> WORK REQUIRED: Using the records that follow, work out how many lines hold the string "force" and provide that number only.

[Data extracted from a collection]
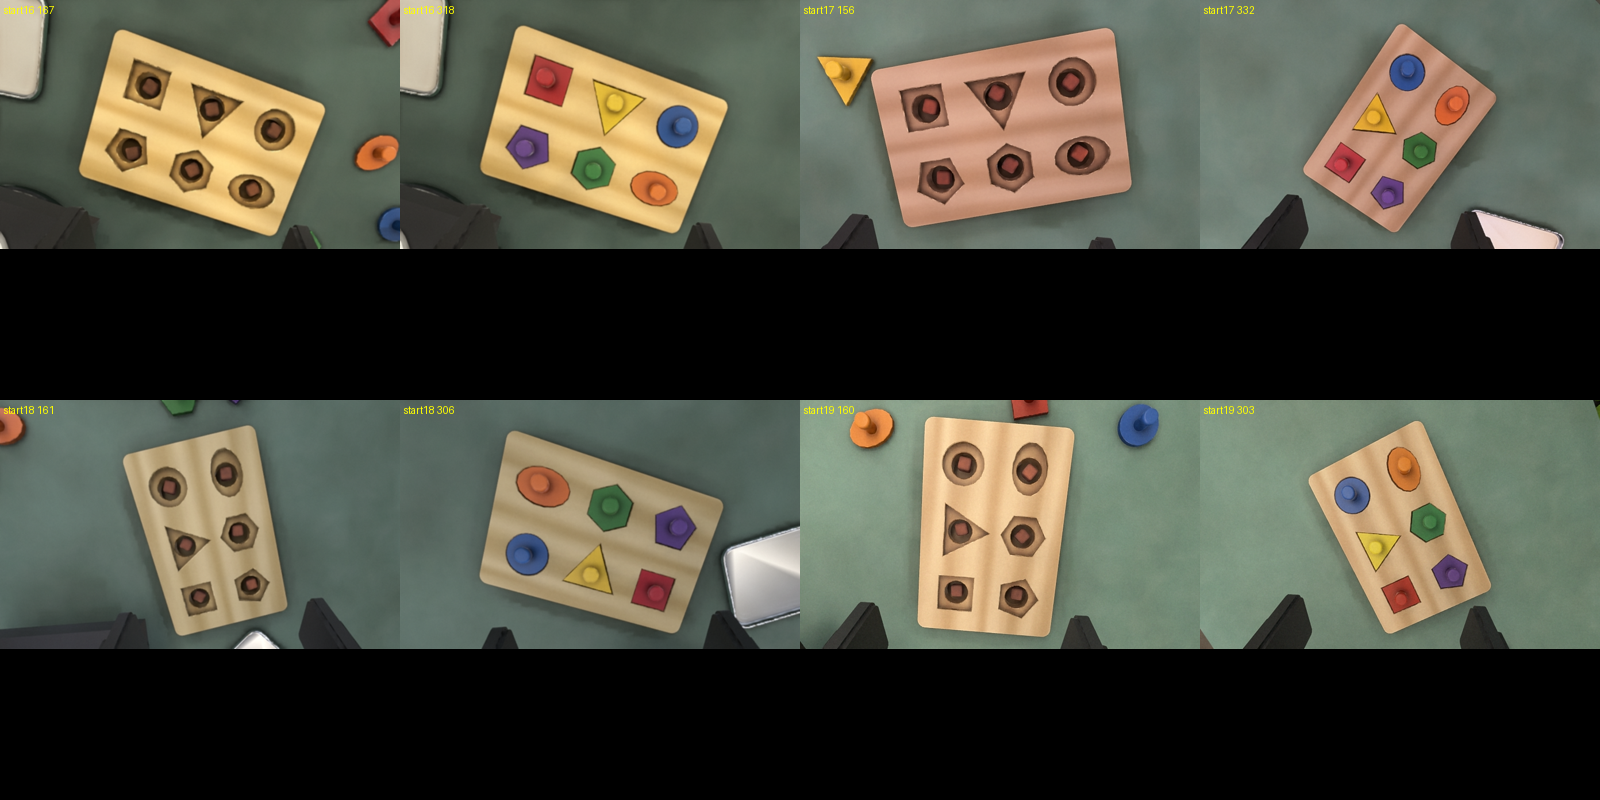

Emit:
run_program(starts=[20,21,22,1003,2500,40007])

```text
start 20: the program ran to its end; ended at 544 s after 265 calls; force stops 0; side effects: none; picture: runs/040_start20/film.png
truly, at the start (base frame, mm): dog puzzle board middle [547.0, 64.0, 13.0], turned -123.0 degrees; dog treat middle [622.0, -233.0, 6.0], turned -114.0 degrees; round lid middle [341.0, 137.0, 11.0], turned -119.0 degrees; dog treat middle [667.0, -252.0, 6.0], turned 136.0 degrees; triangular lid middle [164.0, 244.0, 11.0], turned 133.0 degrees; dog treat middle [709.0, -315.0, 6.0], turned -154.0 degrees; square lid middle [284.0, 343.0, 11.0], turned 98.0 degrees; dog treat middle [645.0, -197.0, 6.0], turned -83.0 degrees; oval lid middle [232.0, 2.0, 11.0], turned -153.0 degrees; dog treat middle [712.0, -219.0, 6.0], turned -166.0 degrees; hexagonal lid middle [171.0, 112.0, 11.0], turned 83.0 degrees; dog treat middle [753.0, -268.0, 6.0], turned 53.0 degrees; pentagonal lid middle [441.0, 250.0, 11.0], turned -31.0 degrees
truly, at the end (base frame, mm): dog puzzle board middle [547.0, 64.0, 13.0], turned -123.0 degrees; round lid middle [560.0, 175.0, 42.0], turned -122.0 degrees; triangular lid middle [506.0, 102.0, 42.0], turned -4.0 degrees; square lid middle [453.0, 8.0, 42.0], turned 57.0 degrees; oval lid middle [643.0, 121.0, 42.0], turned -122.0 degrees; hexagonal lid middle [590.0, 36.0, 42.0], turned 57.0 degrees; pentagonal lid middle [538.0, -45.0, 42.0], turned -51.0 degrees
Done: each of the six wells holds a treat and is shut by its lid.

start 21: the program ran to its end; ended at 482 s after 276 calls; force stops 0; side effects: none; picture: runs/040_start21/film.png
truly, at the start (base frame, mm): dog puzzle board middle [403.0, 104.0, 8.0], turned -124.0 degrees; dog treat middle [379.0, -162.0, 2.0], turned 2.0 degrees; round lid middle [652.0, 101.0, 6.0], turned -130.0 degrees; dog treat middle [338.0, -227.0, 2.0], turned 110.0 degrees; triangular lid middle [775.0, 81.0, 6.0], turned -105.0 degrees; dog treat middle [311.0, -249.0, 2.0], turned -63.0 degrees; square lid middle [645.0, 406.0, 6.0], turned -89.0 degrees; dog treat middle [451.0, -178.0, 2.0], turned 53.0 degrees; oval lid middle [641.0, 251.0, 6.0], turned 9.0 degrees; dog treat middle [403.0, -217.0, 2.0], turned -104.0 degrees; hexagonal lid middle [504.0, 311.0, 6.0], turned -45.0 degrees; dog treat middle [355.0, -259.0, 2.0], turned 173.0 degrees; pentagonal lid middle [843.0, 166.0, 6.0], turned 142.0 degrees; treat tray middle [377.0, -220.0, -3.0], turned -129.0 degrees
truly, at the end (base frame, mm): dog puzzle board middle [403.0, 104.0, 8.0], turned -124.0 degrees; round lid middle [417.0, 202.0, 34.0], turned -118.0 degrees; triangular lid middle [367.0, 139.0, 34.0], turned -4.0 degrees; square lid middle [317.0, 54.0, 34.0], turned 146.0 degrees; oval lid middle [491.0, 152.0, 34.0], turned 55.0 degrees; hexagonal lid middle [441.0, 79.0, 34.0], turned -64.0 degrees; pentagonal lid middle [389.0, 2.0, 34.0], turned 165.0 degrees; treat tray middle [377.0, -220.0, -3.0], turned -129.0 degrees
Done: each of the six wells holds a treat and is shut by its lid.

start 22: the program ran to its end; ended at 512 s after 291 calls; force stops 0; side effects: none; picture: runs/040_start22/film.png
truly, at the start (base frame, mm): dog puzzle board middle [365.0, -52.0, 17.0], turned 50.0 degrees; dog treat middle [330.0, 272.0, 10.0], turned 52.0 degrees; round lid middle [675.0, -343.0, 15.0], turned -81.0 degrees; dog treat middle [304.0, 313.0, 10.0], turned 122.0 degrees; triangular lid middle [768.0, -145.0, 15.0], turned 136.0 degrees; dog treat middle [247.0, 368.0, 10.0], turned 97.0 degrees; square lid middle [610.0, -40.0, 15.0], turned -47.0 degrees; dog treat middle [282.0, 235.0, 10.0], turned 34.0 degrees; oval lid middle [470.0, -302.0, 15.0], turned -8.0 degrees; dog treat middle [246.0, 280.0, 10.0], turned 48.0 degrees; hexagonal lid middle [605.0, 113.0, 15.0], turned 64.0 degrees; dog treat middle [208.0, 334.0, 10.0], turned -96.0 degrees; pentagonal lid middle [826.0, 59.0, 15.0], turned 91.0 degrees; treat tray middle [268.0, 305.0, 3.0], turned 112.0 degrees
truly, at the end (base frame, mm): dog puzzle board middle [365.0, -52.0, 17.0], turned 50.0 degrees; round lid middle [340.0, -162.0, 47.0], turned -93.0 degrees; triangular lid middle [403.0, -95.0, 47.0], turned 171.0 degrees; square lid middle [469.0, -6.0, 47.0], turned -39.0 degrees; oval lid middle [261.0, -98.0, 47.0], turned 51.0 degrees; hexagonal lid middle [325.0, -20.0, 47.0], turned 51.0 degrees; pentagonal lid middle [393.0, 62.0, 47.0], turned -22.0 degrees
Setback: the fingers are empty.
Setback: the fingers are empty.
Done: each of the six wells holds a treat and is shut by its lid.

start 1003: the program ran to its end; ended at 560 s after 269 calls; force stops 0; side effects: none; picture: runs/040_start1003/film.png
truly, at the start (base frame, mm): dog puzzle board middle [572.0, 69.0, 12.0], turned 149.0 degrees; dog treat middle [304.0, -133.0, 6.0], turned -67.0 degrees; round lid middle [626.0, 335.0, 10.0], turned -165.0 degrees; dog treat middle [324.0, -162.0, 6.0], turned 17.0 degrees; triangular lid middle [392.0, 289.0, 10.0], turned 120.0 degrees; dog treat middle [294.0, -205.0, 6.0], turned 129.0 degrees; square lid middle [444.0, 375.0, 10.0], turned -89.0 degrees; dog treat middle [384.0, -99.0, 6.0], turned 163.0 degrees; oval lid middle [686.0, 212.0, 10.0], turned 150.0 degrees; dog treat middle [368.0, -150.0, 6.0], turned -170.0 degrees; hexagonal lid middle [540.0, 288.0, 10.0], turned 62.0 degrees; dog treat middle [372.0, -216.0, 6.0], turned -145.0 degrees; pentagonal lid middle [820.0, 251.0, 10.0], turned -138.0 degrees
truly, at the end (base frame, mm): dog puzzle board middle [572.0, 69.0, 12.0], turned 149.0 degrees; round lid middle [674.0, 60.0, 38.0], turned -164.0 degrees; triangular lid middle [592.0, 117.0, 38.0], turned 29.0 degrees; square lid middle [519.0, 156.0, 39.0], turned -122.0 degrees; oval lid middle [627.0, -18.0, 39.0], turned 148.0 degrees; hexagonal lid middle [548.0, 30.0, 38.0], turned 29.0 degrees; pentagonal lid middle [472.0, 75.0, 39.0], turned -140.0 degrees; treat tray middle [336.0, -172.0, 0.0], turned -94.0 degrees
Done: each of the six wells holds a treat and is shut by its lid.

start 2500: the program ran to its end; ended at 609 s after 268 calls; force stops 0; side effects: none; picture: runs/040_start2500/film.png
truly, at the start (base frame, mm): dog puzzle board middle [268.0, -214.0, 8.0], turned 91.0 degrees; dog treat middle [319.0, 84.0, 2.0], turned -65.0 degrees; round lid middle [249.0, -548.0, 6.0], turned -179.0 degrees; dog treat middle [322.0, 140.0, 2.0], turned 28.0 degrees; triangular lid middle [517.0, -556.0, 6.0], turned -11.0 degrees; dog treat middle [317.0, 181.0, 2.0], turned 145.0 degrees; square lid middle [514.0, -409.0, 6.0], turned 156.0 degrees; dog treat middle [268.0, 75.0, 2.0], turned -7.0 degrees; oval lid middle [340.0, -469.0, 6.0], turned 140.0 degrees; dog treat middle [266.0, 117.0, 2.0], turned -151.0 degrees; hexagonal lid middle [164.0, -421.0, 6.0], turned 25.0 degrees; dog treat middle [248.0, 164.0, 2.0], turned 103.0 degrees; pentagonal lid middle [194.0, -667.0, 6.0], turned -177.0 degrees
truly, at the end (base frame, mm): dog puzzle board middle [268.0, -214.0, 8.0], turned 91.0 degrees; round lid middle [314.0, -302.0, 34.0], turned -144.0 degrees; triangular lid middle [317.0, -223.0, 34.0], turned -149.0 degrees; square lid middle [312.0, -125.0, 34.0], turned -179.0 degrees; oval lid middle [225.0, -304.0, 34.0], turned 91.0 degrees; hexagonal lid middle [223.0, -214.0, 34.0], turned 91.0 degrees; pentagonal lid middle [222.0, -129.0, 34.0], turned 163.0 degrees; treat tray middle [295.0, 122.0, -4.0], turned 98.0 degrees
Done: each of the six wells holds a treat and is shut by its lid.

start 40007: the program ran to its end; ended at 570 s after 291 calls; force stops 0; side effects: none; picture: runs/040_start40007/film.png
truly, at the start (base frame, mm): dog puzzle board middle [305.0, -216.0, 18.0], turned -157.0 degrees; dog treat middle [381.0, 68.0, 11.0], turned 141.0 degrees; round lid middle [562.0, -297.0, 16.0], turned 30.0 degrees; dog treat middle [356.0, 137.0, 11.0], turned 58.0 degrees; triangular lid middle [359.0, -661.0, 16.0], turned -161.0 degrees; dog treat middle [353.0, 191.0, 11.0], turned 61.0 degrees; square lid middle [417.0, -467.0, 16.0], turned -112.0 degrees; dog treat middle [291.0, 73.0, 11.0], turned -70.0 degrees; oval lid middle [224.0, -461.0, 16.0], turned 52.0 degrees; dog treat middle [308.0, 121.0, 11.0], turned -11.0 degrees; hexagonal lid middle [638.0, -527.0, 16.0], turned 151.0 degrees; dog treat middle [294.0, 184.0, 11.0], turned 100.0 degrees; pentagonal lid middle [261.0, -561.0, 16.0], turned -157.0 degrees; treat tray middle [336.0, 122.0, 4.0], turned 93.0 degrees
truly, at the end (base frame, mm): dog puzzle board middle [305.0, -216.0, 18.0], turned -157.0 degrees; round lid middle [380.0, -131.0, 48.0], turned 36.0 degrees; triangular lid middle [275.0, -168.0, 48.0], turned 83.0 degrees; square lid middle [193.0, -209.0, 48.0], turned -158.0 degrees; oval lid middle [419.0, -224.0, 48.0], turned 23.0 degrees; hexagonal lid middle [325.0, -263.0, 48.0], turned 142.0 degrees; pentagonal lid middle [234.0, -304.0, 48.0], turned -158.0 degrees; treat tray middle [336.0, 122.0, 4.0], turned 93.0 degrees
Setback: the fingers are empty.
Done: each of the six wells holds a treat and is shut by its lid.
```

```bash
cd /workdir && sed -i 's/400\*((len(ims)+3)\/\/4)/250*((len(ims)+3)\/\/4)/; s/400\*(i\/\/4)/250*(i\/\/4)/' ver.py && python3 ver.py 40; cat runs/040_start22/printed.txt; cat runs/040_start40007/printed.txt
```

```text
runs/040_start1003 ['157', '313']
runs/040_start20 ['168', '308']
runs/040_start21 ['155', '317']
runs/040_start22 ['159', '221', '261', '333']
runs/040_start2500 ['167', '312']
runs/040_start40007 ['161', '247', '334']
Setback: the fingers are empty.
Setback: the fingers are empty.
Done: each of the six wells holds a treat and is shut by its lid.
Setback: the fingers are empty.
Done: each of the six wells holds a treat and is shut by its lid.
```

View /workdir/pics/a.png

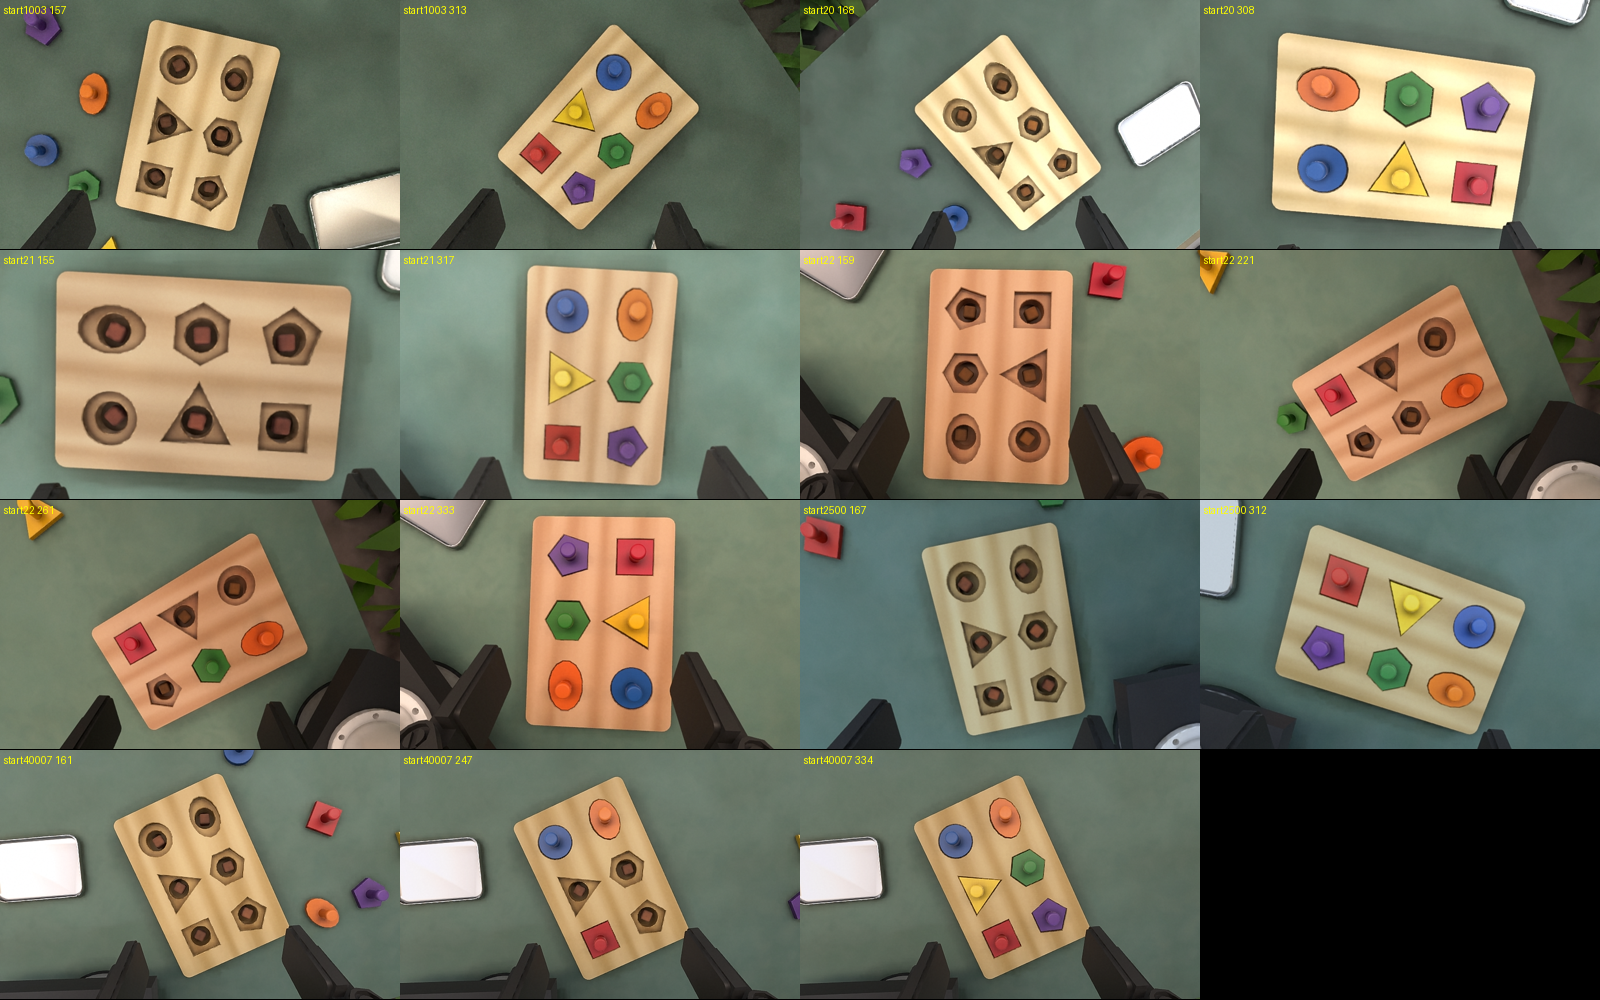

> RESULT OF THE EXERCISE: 6